In an official statement the French prime minister, François Fillon, paid tribute to the woman nicknamed, because of the clothes she wore when performing, "la dame blanche de Saint-Germain-des-Prés" and noted the sad coincidence that Vaucaire had died the weekend the country was celebrating its national heritage as part of Les Journées Européenes du Patrimoine.

"She was a delicate woman whose figure was as fragile as her voice was powerful, clear and subtle," he said.

"It's sad that on the day we're celebrating the beauty of our patrimony we should lose one of the greatest interpreters of French musical heritage of the 20th century."

As he always does when a great French artist dies, the minister of culture, Frédéric Mitterrand, also paid tribute to Vaucaire saying that, "She had been the last representative of an era of French music, and that her death marked the end of that era."

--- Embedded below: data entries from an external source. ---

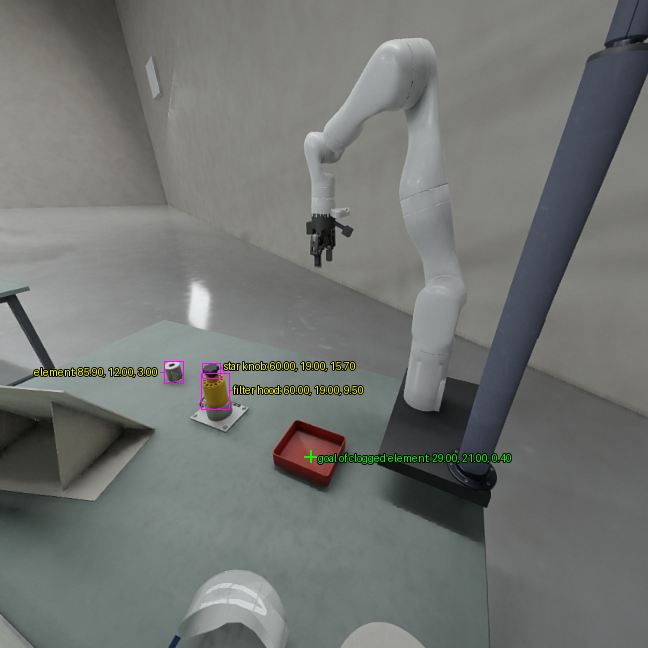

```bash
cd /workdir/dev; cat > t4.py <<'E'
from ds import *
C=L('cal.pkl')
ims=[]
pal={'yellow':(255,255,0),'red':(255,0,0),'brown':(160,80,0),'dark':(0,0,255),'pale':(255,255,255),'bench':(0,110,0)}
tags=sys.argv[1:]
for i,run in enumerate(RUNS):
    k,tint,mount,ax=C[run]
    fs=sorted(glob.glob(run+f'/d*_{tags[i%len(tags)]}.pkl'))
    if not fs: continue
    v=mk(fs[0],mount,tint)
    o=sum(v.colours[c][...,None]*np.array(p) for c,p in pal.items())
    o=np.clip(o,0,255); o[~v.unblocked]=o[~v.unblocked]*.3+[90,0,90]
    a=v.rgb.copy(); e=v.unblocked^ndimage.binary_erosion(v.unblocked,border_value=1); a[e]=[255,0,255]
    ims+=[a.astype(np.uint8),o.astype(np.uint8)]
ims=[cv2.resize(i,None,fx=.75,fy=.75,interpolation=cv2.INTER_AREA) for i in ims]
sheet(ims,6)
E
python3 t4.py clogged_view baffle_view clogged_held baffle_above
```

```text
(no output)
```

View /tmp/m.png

More digging quickly disclosed just why Vaucaire earned such praise from both men.

"She was" wrote Agence France Presse, "one of the main ambassadors of the so-called 'rive gauche' (left bank) music from the 1950s; an advocate without concession of music from the Middle Ages to contemporary French poets such as (Jacques) Prévert, (Louis) Aragon, and (Charles) Trenet."

Born July 22, 1918 in Marseille, Geneviève Collin (her real name) was the widow of French lyricist Michel Vaucaire (1904-1980) the man who, together with Charles Dumont, composed "Je ne regrette rien".

Perhaps the one song that stands out from her complete repertoire, and the one for which she is best known, is from Jean Renoir's 1954 (Italy) 55 (France) film "French Cancan".

Anna Amendola might be the woman you see performing in the role of Esther Georges, but when it comes to singing "La complainte de la butte", it's Vaucaire's voice you hear.

So just for a moment, forget all that modern day warbling that passes for singing and mindless songs probably requiring less than a moment's thought as they're thumped out for mass consumptions.

And instead wallow in some "real" music, a sublime voice and a time gone by which somehow, although it no longer exists, will surely remain forever.

Oh yes, and it doesn't matter one jot if you don't understand a word.